Cabinet Secretary for Health and Social Services, Vaughan Gething, said:
“Despite the busiest December on record for our A&E Departments and the busiest ever month for the Welsh Ambulance Service, our NHS has continued to perform under exceptional pressure in delivering emergency and scheduled care. The ambulance target was comfortably achieved in December. Although there was a slight drop in the proportion of patients admitted or discharged within four hours of arrival at A&E, A&E performance for the whole year has improved with 82.5% of patients seen in under four hours up from 81.2% last year.
I want to once again thank our NHS and social care staff for their commitment and hard work in delivering care during this extremely busy period.
“We have worked closely with health boards and partners since last winter to plan for this winter period and invested an additional £60m to help them deliver urgent and emergency care, and ensure planned care activity can continue during this time. During November, the number of patients waiting over 36 weeks stabilised, and while sadly some activity has to be postponed our investment has ensured operations and other procedures have continued through winter. We expect to see reductions in waiting times up to the end of March 2018.

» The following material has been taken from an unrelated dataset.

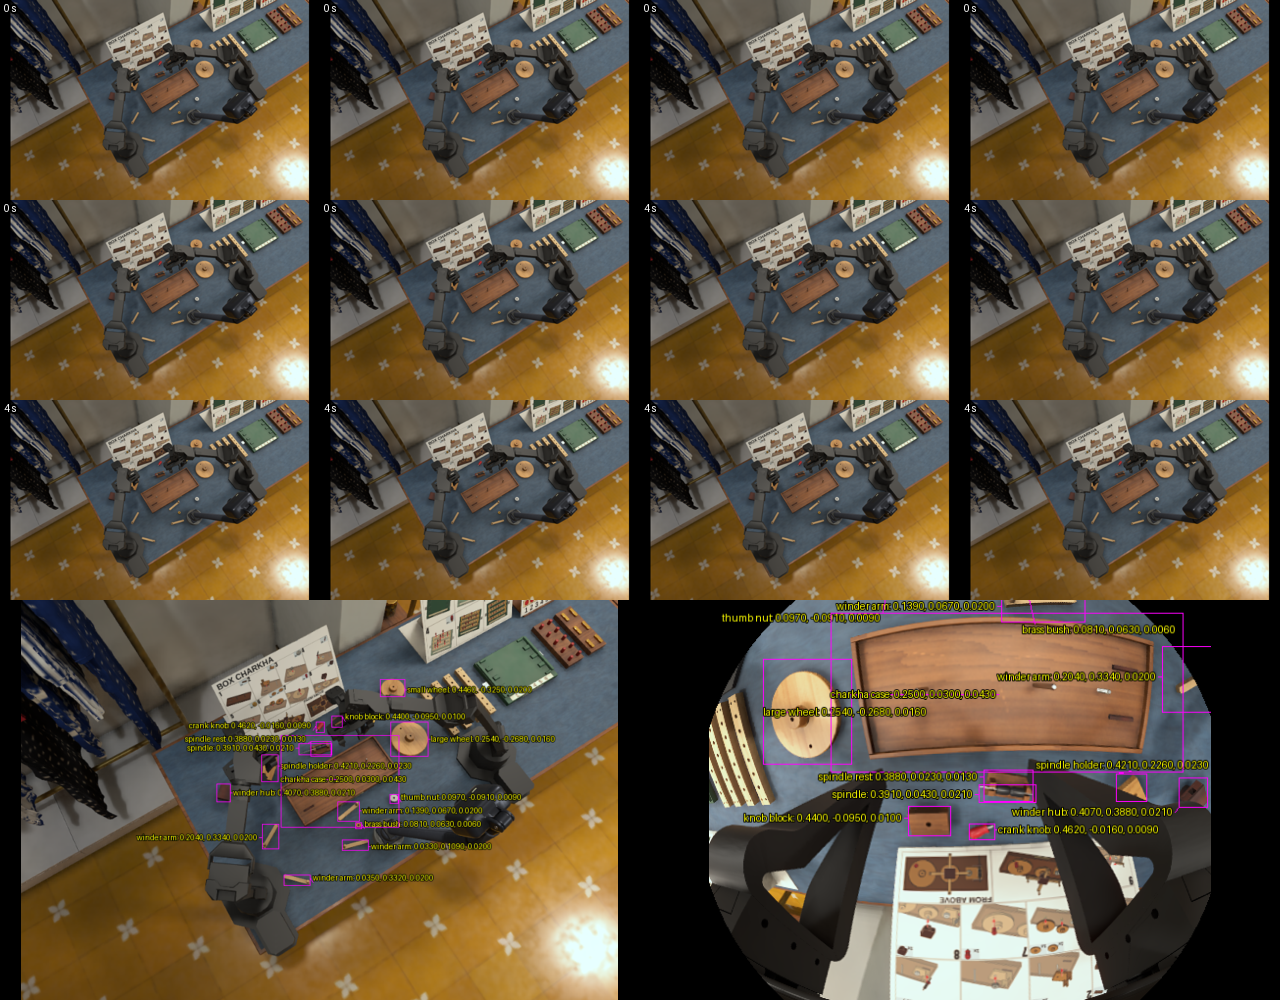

Delayed transfers of care in December were lower than they were the same time last year and for the whole of 2017 the lowest they’ve been since records began. Therapy waiting times have again improved over the month and more people were treated within target times for cancer than in any previous November. Over 90% of urgent cancer patients were seen within the target times, the best performance since February 2014 and the target for non-urgent cancer patients was met.
“We still need to drive up performance in a number of areas but under severe pressure and record levels of demand our NHS has held up and continues to deliver high quality healthcare to patients.”